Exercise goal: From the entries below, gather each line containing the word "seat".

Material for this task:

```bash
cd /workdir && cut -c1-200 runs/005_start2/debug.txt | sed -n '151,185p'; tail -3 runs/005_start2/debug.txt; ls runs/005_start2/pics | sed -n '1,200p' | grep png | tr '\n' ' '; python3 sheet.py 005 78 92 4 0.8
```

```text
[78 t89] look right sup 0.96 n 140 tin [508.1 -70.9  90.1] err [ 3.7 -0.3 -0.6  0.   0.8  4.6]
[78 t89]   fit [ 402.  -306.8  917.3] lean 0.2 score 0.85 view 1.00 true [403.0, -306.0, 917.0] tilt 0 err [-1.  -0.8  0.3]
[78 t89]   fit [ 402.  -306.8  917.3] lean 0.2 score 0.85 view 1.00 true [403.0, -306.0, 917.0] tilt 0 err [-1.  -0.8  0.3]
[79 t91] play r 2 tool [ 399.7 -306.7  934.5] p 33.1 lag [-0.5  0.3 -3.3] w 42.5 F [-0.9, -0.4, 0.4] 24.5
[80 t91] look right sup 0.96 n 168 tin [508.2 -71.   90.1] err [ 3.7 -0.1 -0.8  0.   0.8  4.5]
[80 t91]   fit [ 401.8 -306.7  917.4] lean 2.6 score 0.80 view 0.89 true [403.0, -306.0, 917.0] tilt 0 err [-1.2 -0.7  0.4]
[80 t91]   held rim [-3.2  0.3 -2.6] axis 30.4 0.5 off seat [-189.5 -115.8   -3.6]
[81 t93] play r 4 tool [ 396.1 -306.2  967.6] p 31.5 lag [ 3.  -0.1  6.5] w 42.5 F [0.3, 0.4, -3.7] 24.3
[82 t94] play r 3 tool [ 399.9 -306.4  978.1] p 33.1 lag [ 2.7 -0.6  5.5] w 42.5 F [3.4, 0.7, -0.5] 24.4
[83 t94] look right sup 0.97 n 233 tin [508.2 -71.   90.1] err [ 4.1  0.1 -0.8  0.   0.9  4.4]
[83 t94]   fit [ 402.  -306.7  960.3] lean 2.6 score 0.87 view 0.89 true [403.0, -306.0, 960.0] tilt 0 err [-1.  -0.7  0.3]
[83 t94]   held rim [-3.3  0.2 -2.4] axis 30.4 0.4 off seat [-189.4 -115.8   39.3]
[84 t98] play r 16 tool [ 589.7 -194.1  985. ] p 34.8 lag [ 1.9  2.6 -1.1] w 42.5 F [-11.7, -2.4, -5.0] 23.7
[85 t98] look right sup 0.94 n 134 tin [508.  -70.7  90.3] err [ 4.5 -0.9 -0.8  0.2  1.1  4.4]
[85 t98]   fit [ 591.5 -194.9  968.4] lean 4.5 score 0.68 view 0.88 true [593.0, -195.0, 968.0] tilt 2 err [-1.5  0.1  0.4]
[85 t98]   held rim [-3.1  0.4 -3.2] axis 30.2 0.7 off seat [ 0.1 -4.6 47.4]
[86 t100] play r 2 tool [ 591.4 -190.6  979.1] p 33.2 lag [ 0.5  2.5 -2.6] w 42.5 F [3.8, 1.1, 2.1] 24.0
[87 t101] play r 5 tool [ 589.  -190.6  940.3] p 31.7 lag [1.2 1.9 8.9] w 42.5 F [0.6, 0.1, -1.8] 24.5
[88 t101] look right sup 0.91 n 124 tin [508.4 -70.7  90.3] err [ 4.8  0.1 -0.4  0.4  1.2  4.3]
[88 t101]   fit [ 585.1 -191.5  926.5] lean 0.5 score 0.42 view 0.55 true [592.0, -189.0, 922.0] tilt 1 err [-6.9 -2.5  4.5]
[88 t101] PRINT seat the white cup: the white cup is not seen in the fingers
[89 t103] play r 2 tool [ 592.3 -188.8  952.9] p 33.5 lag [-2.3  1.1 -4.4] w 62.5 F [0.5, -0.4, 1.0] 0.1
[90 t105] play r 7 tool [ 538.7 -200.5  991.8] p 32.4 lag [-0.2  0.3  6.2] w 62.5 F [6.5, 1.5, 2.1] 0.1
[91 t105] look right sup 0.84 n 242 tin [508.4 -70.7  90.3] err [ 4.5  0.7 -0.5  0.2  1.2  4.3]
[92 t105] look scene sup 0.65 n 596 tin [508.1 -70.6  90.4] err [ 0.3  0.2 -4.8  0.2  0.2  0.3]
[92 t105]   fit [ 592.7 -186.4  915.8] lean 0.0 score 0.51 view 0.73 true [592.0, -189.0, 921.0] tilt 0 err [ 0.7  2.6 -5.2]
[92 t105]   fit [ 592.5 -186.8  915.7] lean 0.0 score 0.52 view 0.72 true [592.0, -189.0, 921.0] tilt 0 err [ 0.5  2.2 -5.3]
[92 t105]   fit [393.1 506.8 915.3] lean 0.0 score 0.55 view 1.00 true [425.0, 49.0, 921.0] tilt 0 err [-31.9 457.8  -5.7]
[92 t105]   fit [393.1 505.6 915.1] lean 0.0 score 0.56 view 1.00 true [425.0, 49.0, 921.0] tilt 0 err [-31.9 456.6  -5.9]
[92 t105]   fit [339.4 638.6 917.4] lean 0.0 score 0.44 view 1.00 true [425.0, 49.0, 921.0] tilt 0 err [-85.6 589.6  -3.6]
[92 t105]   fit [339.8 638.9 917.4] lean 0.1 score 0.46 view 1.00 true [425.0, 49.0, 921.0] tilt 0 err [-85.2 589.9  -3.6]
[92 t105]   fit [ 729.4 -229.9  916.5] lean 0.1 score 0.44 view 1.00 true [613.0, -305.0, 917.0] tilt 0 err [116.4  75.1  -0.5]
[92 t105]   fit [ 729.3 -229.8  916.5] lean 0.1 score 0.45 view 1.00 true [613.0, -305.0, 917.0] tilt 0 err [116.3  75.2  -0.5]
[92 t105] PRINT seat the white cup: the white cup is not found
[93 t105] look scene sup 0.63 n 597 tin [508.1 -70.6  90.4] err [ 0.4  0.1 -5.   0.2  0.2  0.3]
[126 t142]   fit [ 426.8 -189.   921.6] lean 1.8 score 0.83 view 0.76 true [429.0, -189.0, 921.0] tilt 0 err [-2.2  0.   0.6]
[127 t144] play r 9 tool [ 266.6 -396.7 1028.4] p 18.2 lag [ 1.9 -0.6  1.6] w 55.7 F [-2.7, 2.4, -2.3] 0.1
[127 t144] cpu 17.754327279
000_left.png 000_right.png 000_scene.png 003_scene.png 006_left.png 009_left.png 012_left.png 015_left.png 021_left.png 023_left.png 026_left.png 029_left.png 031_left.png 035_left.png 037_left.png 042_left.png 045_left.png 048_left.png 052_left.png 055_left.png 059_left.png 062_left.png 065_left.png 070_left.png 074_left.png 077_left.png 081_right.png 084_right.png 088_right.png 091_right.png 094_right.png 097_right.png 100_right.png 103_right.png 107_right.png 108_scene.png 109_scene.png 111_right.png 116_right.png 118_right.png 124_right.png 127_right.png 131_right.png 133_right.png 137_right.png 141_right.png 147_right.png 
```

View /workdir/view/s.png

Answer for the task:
[80 t91]   held rim [-3.2  0.3 -2.6] axis 30.4 0.5 off seat [-189.5 -115.8   -3.6]
[83 t94]   held rim [-3.3  0.2 -2.4] axis 30.4 0.4 off seat [-189.4 -115.8   39.3]
[85 t98]   held rim [-3.1  0.4 -3.2] axis 30.2 0.7 off seat [ 0.1 -4.6 47.4]
[88 t101] PRINT seat the white cup: the white cup is not seen in the fingers
[92 t105] PRINT seat the white cup: the white cup is not found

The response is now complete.